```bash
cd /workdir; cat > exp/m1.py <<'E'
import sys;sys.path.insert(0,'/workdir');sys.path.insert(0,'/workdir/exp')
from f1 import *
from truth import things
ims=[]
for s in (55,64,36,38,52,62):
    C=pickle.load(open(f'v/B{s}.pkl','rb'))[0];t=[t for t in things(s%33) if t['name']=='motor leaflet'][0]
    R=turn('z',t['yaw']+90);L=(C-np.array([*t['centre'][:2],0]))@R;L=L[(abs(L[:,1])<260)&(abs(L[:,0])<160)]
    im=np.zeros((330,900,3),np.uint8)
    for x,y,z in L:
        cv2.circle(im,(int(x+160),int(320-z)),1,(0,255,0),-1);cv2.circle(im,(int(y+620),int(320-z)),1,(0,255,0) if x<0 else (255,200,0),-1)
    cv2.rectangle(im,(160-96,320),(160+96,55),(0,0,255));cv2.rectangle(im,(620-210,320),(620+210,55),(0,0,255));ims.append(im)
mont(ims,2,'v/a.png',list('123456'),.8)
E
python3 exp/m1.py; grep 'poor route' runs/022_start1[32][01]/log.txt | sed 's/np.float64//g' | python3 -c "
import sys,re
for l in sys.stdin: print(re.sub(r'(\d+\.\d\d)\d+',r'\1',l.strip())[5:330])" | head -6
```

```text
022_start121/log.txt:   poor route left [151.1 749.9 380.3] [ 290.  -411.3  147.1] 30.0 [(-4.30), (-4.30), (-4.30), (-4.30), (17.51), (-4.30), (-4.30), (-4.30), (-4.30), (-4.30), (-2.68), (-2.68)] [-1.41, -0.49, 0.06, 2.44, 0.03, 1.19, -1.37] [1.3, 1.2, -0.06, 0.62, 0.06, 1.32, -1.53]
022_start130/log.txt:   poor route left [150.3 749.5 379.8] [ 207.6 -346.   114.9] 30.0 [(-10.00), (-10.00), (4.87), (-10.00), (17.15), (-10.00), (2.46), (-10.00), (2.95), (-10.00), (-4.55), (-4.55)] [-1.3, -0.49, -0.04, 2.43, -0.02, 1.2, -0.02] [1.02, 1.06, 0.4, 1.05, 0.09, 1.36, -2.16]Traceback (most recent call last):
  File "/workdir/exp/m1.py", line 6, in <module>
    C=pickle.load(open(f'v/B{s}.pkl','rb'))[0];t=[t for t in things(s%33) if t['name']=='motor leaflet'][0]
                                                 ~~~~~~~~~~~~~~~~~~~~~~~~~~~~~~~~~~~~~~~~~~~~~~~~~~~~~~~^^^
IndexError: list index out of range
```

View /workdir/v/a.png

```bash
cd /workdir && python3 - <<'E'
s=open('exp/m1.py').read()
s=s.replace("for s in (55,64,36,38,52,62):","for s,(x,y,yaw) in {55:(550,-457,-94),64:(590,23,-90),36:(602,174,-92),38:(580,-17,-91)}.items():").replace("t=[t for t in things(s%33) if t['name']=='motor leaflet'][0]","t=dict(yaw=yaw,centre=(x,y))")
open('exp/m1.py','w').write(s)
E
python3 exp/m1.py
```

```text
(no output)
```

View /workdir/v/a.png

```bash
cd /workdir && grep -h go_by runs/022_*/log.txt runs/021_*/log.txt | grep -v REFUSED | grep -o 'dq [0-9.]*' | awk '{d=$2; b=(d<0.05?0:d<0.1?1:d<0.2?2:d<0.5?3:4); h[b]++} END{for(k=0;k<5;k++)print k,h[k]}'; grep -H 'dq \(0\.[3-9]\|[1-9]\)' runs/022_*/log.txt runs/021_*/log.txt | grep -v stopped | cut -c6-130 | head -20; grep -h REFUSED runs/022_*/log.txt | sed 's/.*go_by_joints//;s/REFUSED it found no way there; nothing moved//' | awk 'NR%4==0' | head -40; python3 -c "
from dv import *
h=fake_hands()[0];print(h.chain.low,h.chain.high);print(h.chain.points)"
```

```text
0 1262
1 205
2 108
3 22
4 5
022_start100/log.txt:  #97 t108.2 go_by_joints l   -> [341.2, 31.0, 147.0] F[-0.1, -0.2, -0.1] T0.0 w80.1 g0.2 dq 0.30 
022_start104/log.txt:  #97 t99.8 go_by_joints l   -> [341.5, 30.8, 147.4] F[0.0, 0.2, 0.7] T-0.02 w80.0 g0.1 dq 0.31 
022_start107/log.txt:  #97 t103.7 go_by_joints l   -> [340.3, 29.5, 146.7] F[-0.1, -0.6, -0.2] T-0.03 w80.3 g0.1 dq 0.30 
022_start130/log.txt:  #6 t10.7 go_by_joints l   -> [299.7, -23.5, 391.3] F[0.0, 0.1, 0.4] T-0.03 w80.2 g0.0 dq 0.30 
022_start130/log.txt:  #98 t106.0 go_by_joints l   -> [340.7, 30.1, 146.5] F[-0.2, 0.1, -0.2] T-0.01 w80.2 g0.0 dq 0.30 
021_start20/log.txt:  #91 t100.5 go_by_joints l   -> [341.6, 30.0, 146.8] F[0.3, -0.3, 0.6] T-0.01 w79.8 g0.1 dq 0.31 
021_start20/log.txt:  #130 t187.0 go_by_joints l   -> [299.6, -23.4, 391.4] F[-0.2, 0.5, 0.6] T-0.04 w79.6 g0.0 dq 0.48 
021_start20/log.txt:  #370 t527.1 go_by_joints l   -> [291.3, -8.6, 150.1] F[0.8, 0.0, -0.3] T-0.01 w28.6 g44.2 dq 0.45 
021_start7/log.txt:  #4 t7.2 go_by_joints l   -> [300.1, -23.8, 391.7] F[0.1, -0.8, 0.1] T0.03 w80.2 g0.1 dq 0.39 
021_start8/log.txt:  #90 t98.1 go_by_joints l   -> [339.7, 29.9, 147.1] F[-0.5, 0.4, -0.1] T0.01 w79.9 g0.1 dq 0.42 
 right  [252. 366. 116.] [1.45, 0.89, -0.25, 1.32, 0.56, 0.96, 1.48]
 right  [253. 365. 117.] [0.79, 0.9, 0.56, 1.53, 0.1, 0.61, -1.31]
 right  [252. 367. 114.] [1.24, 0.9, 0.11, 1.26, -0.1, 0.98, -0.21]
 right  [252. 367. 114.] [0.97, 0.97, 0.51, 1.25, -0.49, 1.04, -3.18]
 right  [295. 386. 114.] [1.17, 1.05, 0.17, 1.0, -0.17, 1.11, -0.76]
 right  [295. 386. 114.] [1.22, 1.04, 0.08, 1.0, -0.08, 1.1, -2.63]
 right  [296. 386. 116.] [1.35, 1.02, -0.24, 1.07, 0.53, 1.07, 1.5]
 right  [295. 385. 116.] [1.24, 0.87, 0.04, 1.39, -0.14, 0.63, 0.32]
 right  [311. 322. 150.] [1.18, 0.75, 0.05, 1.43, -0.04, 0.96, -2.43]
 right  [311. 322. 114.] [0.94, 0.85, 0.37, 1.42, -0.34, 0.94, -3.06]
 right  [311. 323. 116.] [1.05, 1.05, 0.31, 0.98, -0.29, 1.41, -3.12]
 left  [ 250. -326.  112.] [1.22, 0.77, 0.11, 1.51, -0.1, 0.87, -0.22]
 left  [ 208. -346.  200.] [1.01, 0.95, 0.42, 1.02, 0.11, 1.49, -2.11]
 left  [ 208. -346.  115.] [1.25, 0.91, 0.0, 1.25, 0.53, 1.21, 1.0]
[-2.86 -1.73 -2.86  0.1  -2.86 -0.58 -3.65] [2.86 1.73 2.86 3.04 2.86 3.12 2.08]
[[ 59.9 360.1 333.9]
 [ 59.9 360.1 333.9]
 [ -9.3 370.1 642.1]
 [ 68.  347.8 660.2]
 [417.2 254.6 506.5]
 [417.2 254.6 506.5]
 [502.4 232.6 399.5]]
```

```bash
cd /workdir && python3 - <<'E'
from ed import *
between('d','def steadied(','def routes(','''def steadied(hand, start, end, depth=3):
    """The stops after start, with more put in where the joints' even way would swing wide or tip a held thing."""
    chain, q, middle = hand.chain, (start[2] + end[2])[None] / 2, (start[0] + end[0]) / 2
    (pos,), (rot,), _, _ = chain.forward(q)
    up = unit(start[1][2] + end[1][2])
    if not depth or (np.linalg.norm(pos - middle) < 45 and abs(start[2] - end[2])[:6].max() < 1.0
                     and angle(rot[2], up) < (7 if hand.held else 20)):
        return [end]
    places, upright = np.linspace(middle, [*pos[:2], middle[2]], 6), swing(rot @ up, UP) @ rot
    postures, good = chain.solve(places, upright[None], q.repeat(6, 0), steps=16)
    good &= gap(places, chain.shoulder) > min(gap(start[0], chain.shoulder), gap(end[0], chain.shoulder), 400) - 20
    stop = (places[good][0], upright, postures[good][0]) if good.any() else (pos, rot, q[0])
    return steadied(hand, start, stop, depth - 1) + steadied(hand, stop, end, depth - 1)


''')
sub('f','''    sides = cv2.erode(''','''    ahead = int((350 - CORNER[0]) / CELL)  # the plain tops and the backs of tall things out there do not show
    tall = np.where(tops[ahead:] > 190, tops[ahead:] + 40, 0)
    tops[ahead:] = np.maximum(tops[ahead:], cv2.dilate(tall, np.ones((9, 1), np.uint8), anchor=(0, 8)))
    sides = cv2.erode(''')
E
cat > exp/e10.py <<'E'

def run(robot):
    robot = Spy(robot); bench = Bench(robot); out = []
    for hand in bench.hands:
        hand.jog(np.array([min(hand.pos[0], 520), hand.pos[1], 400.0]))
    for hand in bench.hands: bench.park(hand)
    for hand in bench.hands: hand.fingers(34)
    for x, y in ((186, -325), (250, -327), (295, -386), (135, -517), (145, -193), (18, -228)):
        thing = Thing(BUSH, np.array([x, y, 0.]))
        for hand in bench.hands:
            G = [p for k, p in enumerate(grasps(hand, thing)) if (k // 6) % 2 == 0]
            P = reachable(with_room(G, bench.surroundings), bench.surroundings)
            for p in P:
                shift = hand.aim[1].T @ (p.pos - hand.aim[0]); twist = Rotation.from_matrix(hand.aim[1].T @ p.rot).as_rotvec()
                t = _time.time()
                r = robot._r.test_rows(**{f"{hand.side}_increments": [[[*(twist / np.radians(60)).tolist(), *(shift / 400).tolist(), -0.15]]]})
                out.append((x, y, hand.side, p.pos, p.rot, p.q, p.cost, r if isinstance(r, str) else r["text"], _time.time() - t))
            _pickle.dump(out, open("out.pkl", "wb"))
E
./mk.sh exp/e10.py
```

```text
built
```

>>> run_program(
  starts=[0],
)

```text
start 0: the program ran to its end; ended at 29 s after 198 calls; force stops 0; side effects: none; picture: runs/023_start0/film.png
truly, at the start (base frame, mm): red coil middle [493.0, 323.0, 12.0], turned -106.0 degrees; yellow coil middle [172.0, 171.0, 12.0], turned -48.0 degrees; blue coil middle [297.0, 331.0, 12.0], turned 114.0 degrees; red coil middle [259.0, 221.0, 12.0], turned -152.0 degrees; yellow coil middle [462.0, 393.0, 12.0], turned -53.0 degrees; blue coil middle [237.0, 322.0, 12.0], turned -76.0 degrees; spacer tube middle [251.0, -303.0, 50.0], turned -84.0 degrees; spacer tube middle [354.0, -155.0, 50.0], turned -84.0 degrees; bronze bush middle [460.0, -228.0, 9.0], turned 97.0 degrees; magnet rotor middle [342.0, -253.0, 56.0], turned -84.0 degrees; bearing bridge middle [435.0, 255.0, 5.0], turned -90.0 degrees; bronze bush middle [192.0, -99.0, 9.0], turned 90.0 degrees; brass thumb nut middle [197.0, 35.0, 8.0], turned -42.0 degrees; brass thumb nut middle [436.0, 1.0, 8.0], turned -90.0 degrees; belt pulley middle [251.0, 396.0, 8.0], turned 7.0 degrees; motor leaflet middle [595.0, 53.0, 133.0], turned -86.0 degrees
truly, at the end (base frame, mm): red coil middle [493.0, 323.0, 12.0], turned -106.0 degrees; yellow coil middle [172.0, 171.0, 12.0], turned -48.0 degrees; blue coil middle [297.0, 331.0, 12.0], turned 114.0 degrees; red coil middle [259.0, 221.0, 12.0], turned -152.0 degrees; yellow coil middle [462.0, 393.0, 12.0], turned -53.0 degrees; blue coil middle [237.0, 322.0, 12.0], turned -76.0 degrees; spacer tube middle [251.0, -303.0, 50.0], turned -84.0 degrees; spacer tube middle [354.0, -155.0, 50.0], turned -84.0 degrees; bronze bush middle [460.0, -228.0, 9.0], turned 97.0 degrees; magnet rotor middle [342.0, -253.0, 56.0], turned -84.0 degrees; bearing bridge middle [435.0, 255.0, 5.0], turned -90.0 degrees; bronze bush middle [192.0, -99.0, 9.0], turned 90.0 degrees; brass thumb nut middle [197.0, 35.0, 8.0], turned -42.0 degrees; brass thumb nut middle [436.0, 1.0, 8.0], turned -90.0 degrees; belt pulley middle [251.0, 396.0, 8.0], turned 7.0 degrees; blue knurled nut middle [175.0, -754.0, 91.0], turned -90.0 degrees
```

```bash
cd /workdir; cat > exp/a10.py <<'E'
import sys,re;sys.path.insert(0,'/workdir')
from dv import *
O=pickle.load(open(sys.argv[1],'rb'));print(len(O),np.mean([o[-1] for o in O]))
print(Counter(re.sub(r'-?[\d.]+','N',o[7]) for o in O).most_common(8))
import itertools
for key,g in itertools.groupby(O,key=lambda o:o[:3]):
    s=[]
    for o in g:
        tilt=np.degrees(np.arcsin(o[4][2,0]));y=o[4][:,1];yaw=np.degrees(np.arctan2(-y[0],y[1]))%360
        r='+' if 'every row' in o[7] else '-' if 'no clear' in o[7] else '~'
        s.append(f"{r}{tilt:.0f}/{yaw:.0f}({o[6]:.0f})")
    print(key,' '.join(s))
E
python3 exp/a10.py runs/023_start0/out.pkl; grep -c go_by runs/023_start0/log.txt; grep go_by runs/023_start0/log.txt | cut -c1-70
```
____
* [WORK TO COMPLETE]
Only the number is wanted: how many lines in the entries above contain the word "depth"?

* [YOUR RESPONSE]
3